Но Робинзону еще далеко до «естественного человека» Руссо. У него нет никаких переживаний, кроме часто практических, вызываемых требованиями его положения. Он живет чисто практической жизнью и еще не создал себе «внутреннего» мира. В этом проявляется его наивность, наивность класса, еще не вполне достигшего самосознания. Она находит яркое выражение в идеологических противоречиях книги. По существу Робинзон, — это гимн предприимчивости, смелости и цепкости буржуа-колонизатора и предпринимателя. Однако мысль эта не только не высказывается, но сознательно даже не подразумевается. Вопреки ей сам Робинзон еще очень не свободен от старой гильдейско-мещанской морили. Отец осуждает его любовь к путешествиям, и «в минуту жизни трудную» сам Робинзон начинает чувствовать, что его несчастья посланы в наказание за то, что он ослушался родительской воли и предпочел приключения добродетельному прозябанию дома.

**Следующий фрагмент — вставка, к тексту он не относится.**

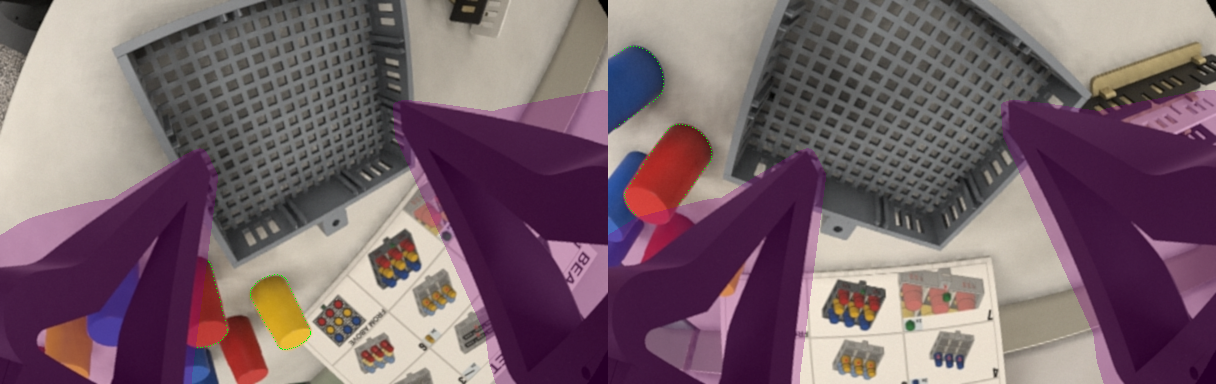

Наивная противоречивость Робинзона особенно сказывается в его отношении к религии. Это отношение — смесь традиционного преклонения перед авторитетом с практицизмом. С одной стороны, неизвестно еще, не карает ли бог за грехи, с другой — он очень может пригодиться как утешение в несчастьи, а с третьей — когда везет, очень возможно, что это бог помогает, и его надо за это благодарить. В одном месте Робинзон обращается к богу в момент величайшей опасности, воспринимаемой как божье наказанье, с воплями раскаяния и мольбой о пощаде. В другом — он говорит, что «к молитве больше располагает мирное настроение духа, когда мы чувствуем признательность, любовь и умиление»; что «подавленный страхом человек так же мало расположен к подлинно молитвенному настроению, как к раскаянию на смертном одре». Он колеблется между средневековой религией страха и новой буржуазной религией утешения. На своем острове он научается рассчитывать только на самого себя, а бога благодарит, только когда услуга оказана.
Сочетание наивного, некритического приятия традиционной мифологии с тоже еще довольно наивной, но типично буржуазной рассудочностью иногда приводит Робинзона к восхитительному простодушию: например, — когда он взвешивает, не дьявол ли оставил человеческий след на его острове, чтобы его смутить, и решает очень серьезно, что все шансы против такого предположения.
Это же сочетание видно в любопытнейших разговорах Робинзона с Пятницей на богословские темы. Пятница никак не может понять, зачем всемогущему и всеблагому богу понадобилось создавать дьявола и заводить сложнейшую историю с «искуплением». Наивность Пятницы ставит втупик наивного Робинзона, и единственное заключение, к которому он может притти, заключается в том, что «естественного света» недостаточно для понимания этих «тайн» и без «божественного откровения» тут не обойтись. Шаг отсюда к скептицизму и критике есть шаг от смутного сознания к ясному. Поколением позже, в романах Вольтера, такие же наивные дикари, как Пятница, будут ставить столь же каверзные вопросы, загоняя в тупик богословов; и устами этих младенцев Вольтер будет торжествовать над несостоятельностью христианства.